Alaska’s wish list has too long been focused on evermore salmon when it should be focused on ever better salmon not just in the mix of species produced under state guidance but in the methods of harvest and processing that ensure higher quality.
Categories: Commentary, News, Outdoors

OK, I’ll play. Which traditional knowledge practices will increase the number of kings? Which ones will increase the number of moose / caribou? Which will make more fish and game available for all Alaskans? I’ll wait. Please be specific. Cheers –
Has you or someone, or you, identified the source of the “Poor-quality products?” They need to go, when the rest of us are marketing the very best.
The simple answer there would have been “China.” But with offshore processing now shifting around to other Asian sites, it’s harder to identify sources.
I haven’t tasted all of what might be called “entry level” salmon (ie. frozen pink filets), but I did sample some to see what impression might be left with people getting their first introduction to wild-caught salmon from those fish. I was not impressed. Mostly because the product went mushy when thawed.
I’d expect some of this is from “plumping” – https://www.tradexfoods.com/reports/blog/a-look-at-deceptive-practices-12-week-blog-series.pdf – and some is likley from twice freezing. I’ve thought about taking some of our well-cared for salmon out of the freezer, thawing it and refreezing just to see how much damage gets done, but I put too much sweat equity into those fish to think about having to feed what is left to the dog.
Meanwhile, m not sure how one would get rid of the poor-quality products even if the manufacturers could be easily identified. There are no taste standards governing food sold in the U.S., only health and safety standards.
Every thing quite true.
politicians and unelected bureaucrats “missing the boat”
Another question – why the enormous mark up after it’s caught by the fishermen? Imo
This is killing the fisherman and killing sales.
( which destabilizes everything in the long run) imo
Your publication confirms again that the SOA has documented for the world to see that regarding proven successful wildlife management, the State of Alaska cannot lead, follow or get out of the way. Alaska’s total reliance on “Best Available Science“ and total rejection of Traditional Knowledge practices that have been well documented as successful from Patagonia, New Zealand, to New York, has only reconfirmed Alaska’s position as the least productive wildlife habitat in America. This now makes 24 years in a row that Alaska has earned this Red Lantern award.

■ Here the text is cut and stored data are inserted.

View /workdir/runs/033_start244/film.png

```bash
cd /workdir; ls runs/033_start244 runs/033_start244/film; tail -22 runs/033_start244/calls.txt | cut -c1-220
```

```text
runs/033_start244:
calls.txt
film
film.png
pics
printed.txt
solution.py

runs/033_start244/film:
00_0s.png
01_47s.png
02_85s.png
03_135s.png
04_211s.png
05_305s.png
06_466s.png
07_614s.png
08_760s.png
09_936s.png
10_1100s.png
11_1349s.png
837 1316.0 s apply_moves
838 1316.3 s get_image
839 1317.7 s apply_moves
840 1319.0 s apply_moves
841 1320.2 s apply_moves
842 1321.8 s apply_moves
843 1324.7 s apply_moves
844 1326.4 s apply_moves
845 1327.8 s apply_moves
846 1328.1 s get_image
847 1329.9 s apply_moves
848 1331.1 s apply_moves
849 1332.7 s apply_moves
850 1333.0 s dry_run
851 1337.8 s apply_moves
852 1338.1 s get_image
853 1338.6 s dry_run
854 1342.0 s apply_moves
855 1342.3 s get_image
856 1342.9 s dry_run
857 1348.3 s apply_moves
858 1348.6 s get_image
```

Stated another way, if wildlife harvests per acre were a factor in the stature of a state’s governor, Alaska ‘s Governor would without a doubt be a
Lilliputian, the shortest in the nation.
Not only does this dismal record foretell and confirm an ongoing statewide economic collapse; for those who’ve been watching, it also confirms a statewide biosphere collapse. Stop blaming global warming or mining. Global warming is the biostitutes excuse for PPM. Alaska’s once highly productive salmon streams are dying where no mining exists.
It is long past time to begin reseeding Alaska’s rivers and habitats with Traditional Knowledge. ADF&G’s Best Available Science has documented for all to see, more than a half a century of consistent Alaskan failures.
The State of Alaska’s failure to acknowledge this disasters is the primary barrier to Alaskan’s access to fifty years of USDA federal funding that has been documented to have restored and renewed wildlife harvests throughout the rest of the nation. Even though Alaska is 19% of the land mass of the nation, Alaska has received less than 1/10th of 1% of the national average in USDA wildlife funding. That shortfall in federal funds over the last 15 years exceeds $8 billion. All because of SOA addiction to Best Available Science and rejection of Traditional Knowledge, the Mother of All Science.
You are right on the mark. Good article!